As I mentioned, I am going to the BlogHer conference next week and I'm kind of obsessing about it. What to do, who to meet, making sure I open my mouth when I meet them, and what is currently bothering me, what to wear.

When I was in the working world, I was confident wearing pretty much anything. I could dress up or dress down depending on my mood. But since I've been at home, comfort (and washability) is the key when getting dressed. In fact I gave away a lot of my "fancy" "dressy" clothes. I didn't need them because I had nowhere to wear them. Until now.

So now I am pulling everything out of my closet and pulling my hair out in the process. I have two vintage sundresses I want to wear during the day - one is hawaiian retro and the other is very 50s. I love them and I feel comfortable in them so they are in. I'll throw in capri pants and tops for the more casual times.

Footwear is a bit easier. Flats and sandals are all that I own so that is what I'm wearing. I'm tall, I don't need the height.

But the parties are killing me. Dress up or dress down? Fancy dresses or jeans and a nice top?

Or maybe I should just plan my wardrobe around the jewelry I'll be wearing. That might be easier.

Tuesday, July 14, 2009

Busy, Busy

In eight days I leave for the blogging conference, BlogHer. I will be meeting bloggers from all over the country. Bloggers who I read and "know". Bloggers who I read and admire.
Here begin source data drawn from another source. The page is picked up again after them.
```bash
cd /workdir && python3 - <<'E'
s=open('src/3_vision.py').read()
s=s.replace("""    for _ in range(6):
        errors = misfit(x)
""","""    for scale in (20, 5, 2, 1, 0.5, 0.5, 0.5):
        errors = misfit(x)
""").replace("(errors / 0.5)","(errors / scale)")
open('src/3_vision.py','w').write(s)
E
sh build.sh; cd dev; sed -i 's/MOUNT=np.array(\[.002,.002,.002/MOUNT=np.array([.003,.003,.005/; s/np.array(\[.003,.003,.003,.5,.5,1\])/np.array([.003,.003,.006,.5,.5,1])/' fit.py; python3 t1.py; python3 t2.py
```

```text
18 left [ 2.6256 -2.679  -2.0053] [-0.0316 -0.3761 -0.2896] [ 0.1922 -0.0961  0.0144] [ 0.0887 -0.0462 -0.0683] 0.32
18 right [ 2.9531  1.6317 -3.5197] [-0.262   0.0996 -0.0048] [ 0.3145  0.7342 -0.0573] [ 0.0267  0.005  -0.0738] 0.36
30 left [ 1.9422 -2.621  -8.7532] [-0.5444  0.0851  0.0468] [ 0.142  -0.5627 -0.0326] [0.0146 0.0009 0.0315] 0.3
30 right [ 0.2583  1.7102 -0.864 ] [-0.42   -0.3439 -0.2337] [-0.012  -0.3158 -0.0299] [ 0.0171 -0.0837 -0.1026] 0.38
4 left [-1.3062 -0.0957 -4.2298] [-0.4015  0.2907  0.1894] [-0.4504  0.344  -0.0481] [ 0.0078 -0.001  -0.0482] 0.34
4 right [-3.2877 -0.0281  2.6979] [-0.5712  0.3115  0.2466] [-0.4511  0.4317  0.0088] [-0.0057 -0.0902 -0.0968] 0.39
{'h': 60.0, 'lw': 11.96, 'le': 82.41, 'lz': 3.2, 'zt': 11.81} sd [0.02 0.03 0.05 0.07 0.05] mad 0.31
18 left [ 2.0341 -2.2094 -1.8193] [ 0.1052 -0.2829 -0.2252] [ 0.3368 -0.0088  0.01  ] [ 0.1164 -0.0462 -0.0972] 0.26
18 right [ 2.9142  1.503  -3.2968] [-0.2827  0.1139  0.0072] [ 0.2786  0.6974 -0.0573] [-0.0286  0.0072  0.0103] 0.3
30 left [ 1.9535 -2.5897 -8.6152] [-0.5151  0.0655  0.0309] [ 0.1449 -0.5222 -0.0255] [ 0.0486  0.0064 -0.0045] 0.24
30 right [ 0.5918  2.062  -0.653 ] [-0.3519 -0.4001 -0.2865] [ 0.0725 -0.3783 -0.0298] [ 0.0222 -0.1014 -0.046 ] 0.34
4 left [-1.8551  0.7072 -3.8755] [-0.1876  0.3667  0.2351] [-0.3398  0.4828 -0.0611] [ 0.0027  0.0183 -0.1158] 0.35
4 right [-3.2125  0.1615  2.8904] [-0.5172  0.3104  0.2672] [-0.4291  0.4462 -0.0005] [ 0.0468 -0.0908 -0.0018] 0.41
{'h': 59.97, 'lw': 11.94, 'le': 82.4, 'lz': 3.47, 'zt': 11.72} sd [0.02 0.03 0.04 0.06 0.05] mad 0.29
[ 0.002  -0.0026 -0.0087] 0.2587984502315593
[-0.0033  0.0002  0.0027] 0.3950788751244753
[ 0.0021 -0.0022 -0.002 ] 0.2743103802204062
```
And bloggers who I have not yet discovered.

I am relatively new to the blogging game having only started But Why Mommy last May. Many (okay 99%) of the bloggers won't know who I am. I need/want to make a good impression.

In order to make said good impression, I am going to be very busy for the next few days. There are clothes and shoes to buy. Pedicures to be had. Business cards to order. But most importantly I want to make a good impression where it counts, here (and there). I also want to get my Etsy shop in good shape.

So over the next few days, I will be running around like a chicken with my head cut off, trying to make jewelry, post it here, get it in the store. I hope that you like what you see.